JOHANNESBURG – Pay-TV service provider MultiChoice is set to face a strike on Friday at its customer care call centres and the walk-in centres led by union Information Communication Technology (ICTU).
ICTU said on Thursday that MultiChoice had sent a letter threatening civil litigation against the union for “launching first historic strike” against the company.
“The strike action will begin tomorrow, August 23, 2019 and it is expected to inconvenience all 7.7million customers who are either having payment or service queries. This strike comes at the time when MultiChoice has deployed new integrated billing system on 21 August and it is experiencing its own failures," it said in a statement.
MultiChoice in June announced it was planning to retrench up to 2194 in its customer service operations. ICTU said on Thursday that the strike was “in support of ICTU submission and position within retrenchments proceedings that MultiChoice has failed to provide evidence and or withheld proper evidence of their rationale as required by the law.
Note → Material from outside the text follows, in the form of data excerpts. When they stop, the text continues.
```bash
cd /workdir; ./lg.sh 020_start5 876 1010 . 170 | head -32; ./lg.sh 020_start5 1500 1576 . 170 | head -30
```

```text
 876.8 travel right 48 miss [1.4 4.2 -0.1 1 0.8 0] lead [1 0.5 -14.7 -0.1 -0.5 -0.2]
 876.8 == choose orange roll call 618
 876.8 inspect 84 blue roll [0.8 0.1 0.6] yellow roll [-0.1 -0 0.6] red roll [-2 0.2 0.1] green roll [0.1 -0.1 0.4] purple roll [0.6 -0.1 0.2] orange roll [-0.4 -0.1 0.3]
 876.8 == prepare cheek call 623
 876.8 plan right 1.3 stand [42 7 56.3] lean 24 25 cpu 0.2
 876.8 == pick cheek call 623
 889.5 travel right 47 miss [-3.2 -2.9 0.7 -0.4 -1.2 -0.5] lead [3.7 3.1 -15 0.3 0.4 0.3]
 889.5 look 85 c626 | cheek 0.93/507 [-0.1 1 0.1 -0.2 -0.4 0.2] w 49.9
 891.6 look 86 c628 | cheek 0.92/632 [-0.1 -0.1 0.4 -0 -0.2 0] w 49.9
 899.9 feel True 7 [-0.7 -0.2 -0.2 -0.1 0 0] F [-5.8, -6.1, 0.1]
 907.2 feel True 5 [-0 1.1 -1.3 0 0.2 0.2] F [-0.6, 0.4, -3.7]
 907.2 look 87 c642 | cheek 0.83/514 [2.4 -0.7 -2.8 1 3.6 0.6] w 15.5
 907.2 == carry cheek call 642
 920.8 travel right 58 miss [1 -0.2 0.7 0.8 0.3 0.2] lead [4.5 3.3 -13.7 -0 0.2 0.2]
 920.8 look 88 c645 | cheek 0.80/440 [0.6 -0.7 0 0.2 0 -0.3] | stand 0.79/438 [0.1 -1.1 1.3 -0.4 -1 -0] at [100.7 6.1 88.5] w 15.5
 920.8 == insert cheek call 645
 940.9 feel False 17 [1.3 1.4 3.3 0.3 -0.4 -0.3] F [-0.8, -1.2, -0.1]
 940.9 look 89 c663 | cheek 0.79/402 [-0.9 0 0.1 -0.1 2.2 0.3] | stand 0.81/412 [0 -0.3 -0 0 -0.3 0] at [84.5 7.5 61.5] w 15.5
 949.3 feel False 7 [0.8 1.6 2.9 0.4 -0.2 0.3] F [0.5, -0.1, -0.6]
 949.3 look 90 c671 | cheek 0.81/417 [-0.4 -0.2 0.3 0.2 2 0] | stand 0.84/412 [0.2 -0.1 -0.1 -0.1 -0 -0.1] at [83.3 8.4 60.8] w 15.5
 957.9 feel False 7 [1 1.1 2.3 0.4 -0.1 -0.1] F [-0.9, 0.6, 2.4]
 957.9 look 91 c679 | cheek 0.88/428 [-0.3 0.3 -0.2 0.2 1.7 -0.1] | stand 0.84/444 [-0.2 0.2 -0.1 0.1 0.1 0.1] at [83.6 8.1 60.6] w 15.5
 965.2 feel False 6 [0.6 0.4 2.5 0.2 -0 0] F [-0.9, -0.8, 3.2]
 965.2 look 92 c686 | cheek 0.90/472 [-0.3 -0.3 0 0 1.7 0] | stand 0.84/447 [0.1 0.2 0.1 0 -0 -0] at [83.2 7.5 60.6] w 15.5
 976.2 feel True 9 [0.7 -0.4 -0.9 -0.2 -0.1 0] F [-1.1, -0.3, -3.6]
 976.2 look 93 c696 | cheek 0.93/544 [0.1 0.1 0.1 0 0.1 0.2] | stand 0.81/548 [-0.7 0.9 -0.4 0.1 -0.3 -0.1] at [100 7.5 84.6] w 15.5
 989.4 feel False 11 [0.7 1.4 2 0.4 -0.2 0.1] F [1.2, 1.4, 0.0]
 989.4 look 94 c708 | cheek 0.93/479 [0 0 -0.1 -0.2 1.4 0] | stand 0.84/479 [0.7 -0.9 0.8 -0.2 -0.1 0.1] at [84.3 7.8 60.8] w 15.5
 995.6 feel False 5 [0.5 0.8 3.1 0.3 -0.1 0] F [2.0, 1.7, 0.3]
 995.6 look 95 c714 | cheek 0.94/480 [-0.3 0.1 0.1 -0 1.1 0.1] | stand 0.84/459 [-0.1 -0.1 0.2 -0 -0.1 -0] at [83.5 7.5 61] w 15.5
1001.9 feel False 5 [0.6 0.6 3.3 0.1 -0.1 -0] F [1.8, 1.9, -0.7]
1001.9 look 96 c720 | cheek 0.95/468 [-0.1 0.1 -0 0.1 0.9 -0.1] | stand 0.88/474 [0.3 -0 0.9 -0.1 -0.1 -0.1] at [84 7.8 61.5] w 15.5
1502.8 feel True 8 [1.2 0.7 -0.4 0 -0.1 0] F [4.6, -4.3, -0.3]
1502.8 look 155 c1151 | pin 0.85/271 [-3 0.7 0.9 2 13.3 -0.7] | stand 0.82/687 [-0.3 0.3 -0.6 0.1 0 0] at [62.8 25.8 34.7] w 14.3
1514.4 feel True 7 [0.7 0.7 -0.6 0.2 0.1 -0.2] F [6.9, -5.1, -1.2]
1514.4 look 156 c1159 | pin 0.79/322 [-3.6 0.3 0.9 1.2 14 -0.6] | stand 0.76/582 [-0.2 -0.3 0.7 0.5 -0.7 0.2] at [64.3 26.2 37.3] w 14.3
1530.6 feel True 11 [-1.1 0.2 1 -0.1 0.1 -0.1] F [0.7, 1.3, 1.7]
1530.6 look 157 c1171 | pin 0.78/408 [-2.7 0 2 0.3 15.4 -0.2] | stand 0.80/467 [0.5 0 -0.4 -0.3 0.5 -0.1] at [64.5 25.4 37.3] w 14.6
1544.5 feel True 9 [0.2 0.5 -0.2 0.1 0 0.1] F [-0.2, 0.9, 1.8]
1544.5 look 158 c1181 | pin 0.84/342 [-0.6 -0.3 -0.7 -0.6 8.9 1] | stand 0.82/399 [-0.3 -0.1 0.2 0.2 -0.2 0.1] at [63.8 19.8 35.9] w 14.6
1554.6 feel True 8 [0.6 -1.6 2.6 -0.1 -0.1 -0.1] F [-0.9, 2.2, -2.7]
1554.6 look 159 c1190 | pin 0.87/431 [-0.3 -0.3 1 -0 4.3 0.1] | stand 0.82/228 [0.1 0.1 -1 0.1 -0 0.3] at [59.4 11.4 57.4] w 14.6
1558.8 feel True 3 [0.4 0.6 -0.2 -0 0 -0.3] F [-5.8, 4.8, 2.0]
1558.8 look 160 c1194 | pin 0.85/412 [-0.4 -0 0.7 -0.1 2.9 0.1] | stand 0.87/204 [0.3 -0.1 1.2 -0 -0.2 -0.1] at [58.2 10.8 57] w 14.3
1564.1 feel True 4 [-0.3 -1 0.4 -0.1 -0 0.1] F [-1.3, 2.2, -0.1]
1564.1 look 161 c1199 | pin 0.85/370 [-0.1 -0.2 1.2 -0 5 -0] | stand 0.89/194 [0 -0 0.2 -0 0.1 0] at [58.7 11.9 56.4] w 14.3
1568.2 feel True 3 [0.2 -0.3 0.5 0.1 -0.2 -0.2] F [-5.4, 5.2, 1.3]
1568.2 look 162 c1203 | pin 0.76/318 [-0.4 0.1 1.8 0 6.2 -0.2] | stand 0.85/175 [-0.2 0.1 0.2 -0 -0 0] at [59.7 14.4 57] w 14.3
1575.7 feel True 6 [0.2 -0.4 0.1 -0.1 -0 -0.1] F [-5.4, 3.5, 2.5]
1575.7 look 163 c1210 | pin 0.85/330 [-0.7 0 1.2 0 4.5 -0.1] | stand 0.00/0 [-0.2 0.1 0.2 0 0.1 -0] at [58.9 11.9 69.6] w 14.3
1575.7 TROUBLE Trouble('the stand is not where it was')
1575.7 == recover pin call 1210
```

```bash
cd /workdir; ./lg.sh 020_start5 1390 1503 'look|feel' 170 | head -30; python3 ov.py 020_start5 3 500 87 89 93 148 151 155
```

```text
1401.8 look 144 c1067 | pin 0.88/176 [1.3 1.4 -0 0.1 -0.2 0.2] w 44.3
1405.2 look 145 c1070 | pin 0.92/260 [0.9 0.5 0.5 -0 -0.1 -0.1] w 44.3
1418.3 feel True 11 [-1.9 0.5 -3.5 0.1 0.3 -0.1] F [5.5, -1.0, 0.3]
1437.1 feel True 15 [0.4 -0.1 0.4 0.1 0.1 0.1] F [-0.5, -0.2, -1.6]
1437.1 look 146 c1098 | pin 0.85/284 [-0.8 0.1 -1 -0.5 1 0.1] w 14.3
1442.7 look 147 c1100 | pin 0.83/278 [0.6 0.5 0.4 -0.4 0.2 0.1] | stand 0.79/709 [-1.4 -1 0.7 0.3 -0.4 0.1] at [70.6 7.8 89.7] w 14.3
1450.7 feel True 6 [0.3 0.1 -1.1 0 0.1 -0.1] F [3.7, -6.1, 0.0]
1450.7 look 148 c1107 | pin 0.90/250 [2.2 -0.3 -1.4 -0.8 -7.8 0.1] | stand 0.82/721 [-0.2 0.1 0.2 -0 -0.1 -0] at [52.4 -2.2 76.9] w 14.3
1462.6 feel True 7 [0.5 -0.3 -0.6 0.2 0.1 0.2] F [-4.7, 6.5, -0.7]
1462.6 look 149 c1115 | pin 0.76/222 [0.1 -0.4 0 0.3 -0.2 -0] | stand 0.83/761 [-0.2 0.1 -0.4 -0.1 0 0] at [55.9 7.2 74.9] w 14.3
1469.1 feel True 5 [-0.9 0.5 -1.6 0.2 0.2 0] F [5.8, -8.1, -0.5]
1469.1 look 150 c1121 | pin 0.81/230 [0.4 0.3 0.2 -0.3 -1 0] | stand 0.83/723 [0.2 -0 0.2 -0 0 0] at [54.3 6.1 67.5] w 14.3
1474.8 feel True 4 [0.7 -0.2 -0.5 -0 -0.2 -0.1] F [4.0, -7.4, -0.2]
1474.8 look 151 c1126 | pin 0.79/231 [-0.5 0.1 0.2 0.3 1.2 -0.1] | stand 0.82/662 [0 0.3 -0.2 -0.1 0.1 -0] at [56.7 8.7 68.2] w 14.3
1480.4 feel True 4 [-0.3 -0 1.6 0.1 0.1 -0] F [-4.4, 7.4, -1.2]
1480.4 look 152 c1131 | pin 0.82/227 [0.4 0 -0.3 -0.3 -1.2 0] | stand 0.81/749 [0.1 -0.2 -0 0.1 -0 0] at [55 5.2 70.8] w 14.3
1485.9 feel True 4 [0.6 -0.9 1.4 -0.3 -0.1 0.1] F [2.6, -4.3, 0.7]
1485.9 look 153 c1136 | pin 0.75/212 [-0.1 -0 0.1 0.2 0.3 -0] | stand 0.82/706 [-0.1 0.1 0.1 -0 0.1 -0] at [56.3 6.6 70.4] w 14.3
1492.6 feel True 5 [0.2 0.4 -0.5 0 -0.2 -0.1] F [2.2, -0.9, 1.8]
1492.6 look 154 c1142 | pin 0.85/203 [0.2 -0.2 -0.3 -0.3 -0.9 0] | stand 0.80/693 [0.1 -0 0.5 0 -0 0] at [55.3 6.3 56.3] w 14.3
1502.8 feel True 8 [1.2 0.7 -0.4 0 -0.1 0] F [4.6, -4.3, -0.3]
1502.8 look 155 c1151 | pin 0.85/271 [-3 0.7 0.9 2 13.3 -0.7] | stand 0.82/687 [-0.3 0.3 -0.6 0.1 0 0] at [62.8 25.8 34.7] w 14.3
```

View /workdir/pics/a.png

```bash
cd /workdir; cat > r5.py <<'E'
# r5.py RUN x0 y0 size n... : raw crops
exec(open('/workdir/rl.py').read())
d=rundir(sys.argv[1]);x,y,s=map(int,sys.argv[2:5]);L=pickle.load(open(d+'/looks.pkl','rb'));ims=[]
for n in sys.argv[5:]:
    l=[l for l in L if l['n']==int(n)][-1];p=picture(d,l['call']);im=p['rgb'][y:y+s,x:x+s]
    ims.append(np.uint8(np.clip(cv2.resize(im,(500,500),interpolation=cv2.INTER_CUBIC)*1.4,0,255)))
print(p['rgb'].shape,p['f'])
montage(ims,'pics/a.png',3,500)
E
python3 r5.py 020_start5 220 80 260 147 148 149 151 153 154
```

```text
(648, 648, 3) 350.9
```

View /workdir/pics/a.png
Section 189 of Labour Relations Act (Act) compels the employer to reason its rationale for dismissals on operational basis, which included providing substantiated and or prima facie evidence”.
ICTU alleged that MultiChoice withheld or failed to provide information that ICTU had requested.
"This compelling information will disclose the actual contemplation of retrenchments as the Act compels the employer to divulge such information and MultiChoice has failed to answer this question with arrogance that comes with billions of rand’s profit it comes with."
MultiChoice earlier this monthreleased its first integrated annual report since its listing on the JSE in February and revealed that it had paid a combined R54.38 million in total remuneration packages for its four executive directors.
The MultiChoice Group includes MultiChoice South Africa, MultiChoice Africa, Showmax Africa and Irdeto.In the year to end March, the group reported total revenue of R50.1billion, a trading profit of R7bn and core headline earnings of R1.8bn.
Mawela said in the annual report that during the financial year 2019, the group concluded a restructure to align its structures with the company strategy and to reposition the business for growth.